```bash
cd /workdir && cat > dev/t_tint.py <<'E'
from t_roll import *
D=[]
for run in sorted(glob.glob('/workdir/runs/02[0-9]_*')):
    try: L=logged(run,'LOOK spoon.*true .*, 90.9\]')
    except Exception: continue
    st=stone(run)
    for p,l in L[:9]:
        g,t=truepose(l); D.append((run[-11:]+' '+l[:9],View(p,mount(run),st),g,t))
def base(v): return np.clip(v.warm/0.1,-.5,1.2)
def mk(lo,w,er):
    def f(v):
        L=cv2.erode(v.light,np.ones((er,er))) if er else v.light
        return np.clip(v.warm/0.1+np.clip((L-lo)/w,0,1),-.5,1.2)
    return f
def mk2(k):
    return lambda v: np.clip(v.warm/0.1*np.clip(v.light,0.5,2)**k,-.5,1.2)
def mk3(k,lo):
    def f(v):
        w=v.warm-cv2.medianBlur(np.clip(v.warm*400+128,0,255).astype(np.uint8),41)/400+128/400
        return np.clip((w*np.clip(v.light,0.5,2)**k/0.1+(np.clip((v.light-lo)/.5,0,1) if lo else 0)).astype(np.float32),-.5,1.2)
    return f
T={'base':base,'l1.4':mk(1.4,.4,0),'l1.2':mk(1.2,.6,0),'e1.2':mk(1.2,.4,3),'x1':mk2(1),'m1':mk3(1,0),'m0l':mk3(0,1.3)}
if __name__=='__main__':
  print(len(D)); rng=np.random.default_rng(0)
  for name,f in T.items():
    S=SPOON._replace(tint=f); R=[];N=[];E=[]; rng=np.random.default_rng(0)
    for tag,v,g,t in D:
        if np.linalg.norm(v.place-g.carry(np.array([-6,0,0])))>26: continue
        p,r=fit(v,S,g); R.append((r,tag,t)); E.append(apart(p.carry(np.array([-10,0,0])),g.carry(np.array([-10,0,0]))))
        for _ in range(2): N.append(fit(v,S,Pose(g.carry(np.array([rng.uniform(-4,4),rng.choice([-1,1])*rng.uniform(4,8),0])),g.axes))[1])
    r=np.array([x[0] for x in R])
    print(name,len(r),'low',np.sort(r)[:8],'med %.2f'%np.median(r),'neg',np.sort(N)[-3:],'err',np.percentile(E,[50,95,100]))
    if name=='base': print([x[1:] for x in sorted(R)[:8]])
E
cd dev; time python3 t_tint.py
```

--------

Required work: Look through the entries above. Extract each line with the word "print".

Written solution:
  print(len(D)); rng=np.random.default_rng(0)
    print(name,len(r),'low',np.sort(r)[:8],'med %.2f'%np.median(r),'neg',np.sort(N)[-3:],'err',np.percentile(E,[50,95,100]))
    if name=='base': print([x[1:] for x in sorted(R)[:8]])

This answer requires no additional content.